Le 3 octobre, après plus de cinquante ans de controverse, le Royaume-Uni a conclu un « traité historique » avec l’île Maurice concernant la souveraineté de l’archipel des Chagos dans l’océan Indien, ce qui lui permet de maintenir sa base militaire partagée avec les États-Unis sur l’île principale de Diego Garcia.
Le président américain, Joe Biden, a aussitôt acclamé l’accord, qui a été négocié pendant deux ans suite à une résolution urgente des Nations Unies. Selon lui, cette base – stratégiquement placée entre l’Europe, l’Inde et la Chine – joue un « rôle crucial » dans la sécurité nationale, régionale et mondiale. Il a exprimé son enthousiasme quant au fait que cet accord assure le « bon fonctionnement de la base pour le prochain siècle ».
Dans une déclaration commune des gouvernements britannique et mauricien, Londres a reconnu la souveraineté de Maurice sur les îles Chagos. Toutefois, pendant une « période initiale de 99 ans », le Royaume-Uni sera « habilité à exercer des droits souverains » sur Diego Garcia, afin de garantir « la continuation de l’exploitation de la base ». Le ministre mauricien des affaires étrangères, Maneesh Gobin, a exprimé son plaisir lors du X : « Le 3 octobre 2024. Une journée mémorable. Un jour pour célébrer la souveraineté totale de la République de Maurice sur tout son territoire ».
L’archipel des Chagos, un ensemble d’environ cinquante îles idylliques isolées au cœur de l’océan Indien, est au centre d’une querelle territoriale qui dure depuis près de six décennies. Depuis 1965, cet archipel est administré par Londres, qui a établi une base militaire conjointe avec les États-Unis sur l’île principale, Diego Garcia. Maurice, ayant acquis son indépendance en 1968, réclame la propriété des Chagos et demande l’inclusion de l’archipel dans ses territoires. Les pourparlers sur la souveraineté de l’archipel ont commencé fin 2022 avec le gouvernement conservateur alors en place au Royaume-Uni.
« C’est un point crucial dans nos relations et une démonstration de notre engagement constant en faveur de la résolution pacifique des conflits et de l’État de droit », ont souligné le Royaume-Uni et Maurice dans leur déclaration commune. La réalisation de cet accord est encore subordonnée à la finalisation d’un traité, a spécifié Londres.

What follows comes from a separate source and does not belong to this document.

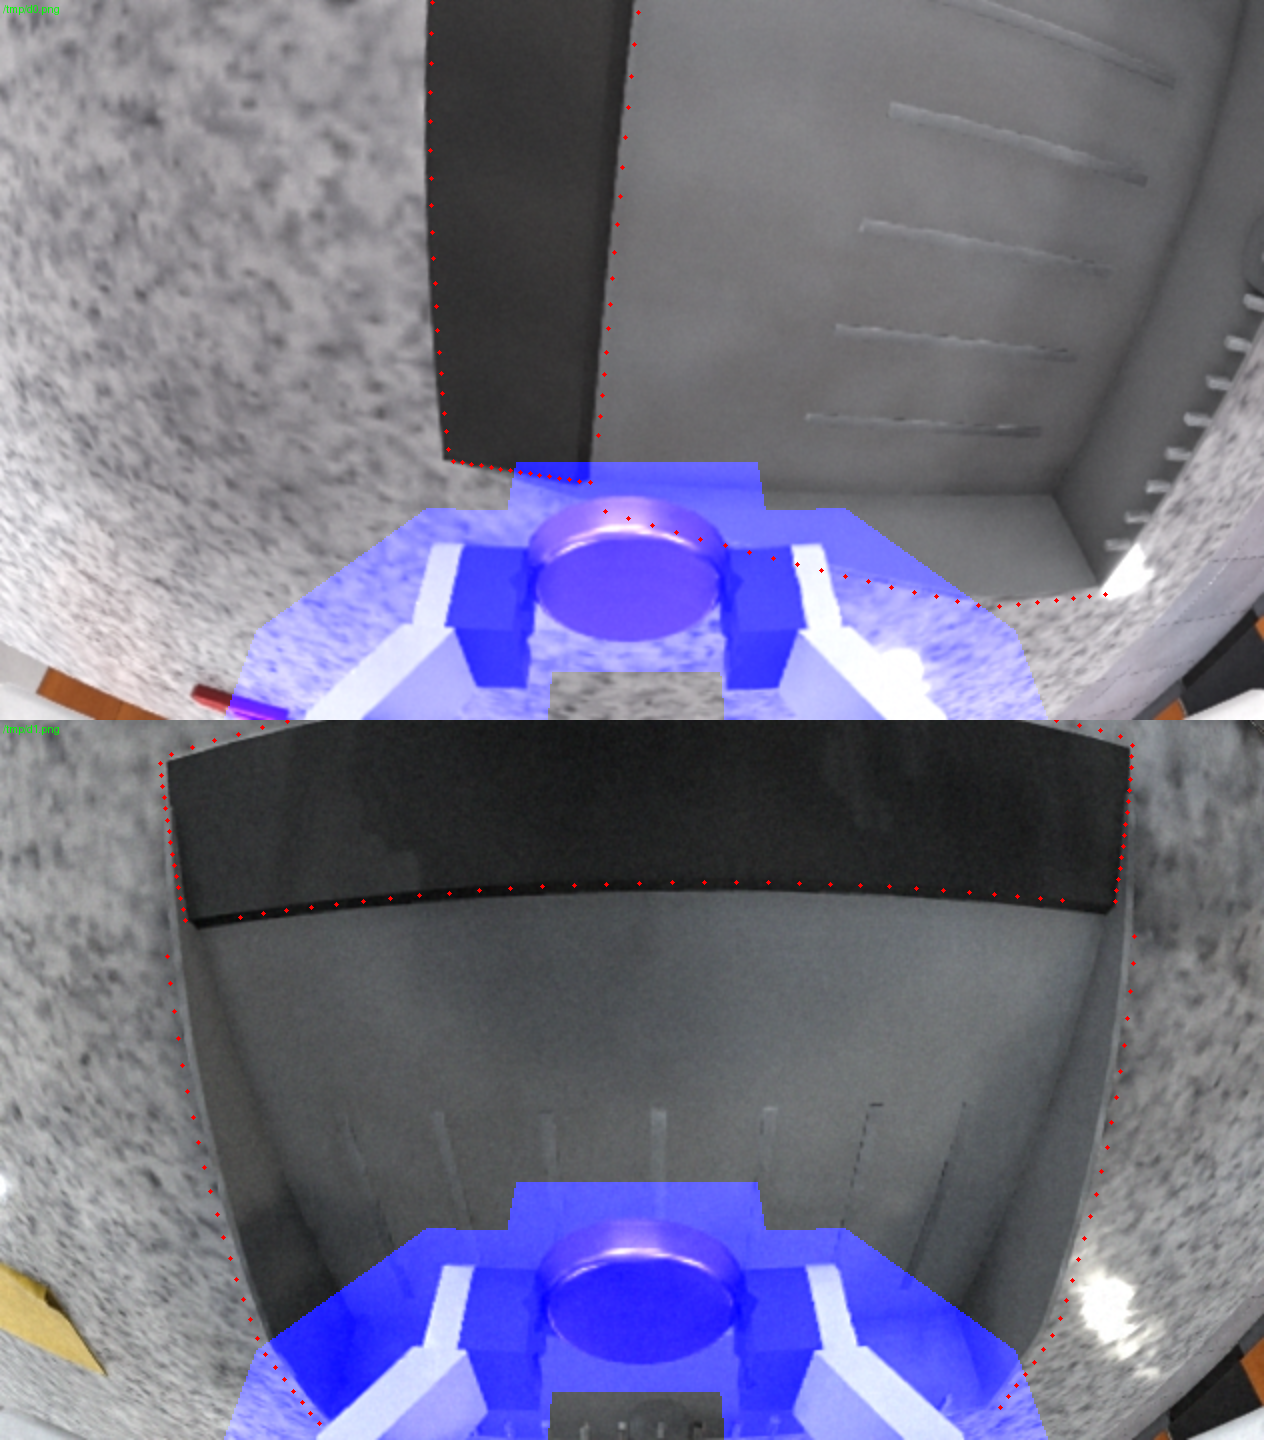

« Ce gouvernement a hérité d’une situation où le fonctionnement sûr et durable de la base militaire de Diego Garcia était menacé, avec une souveraineté contestée et des défis juridiques en cours », a souligné le ministre des Affaires étrangères britannique, David Lammy. « L’accord d’aujourd’hui assure l’avenir de cette base militaire vitale », s’est réjoui le responsable travailliste, qui est arrivé au gouvernement en juillet avec l’élection du premier ministre, Keir Starmer.
L’accord récent a été fortement censuré par l’opposition conservatrice, avec James Cleverly, l’ex-chef de la diplomatie britannique et candidat potentiel pour la direction du parti tory, qualifiant l’accord de « faible ». Robert Jenrick, un autre prétendant, a purement et simplement dépeint cet accord comme une « capitulation » de la part de l’Angleterre. Au cours de l’année 2019, l’Assemblée générale des Nations Unies avait prescrit que le Royaume-Uni cède l’archipel des Chagos à l’île Maurice sous six mois.
La résolution stipulait que la Grande-Bretagne devait reconnaître que l’archipel des Chagos est une composante fondamentale du territoire mauricien et qu’elle se devait de soutenir la décolonisation de Maurice le plus tôt possible, tout en prenant soin d’éviter de faire obstacle à cette procédure. Cette décision a été prise suite à un jugement similaire rendu par la Cour internationale de justice plus tôt cette année-là.
Près de deux mille citoyens Chagossiens ont été déportés vers Maurice et les Seychelles pour donner place à la base militaire britannique. Les natifs mauriciens des Chagos dénoncent une « occupation illégale » par le Royaume-Uni. En 2023, l’organisation Human Rights Watch a publié un rapport qui accuse le Royaume-Uni et les États-Unis de crimes contre l’humanité pour avoir déplacé des populations autochtones sur l’archipel disputé. Londres a fermement rejeté ces accusations.
En 2016, le Royaume-Uni avait étendu un contrat existant jusqu’en 2036 pour l’utilisation de cette base militaire en accord avec les États-Unis. Cette base a joué un rôle crucial lors de la guerre froide, puis pendant les conflits en Irak et en Afghanistan au début du 21ème siècle.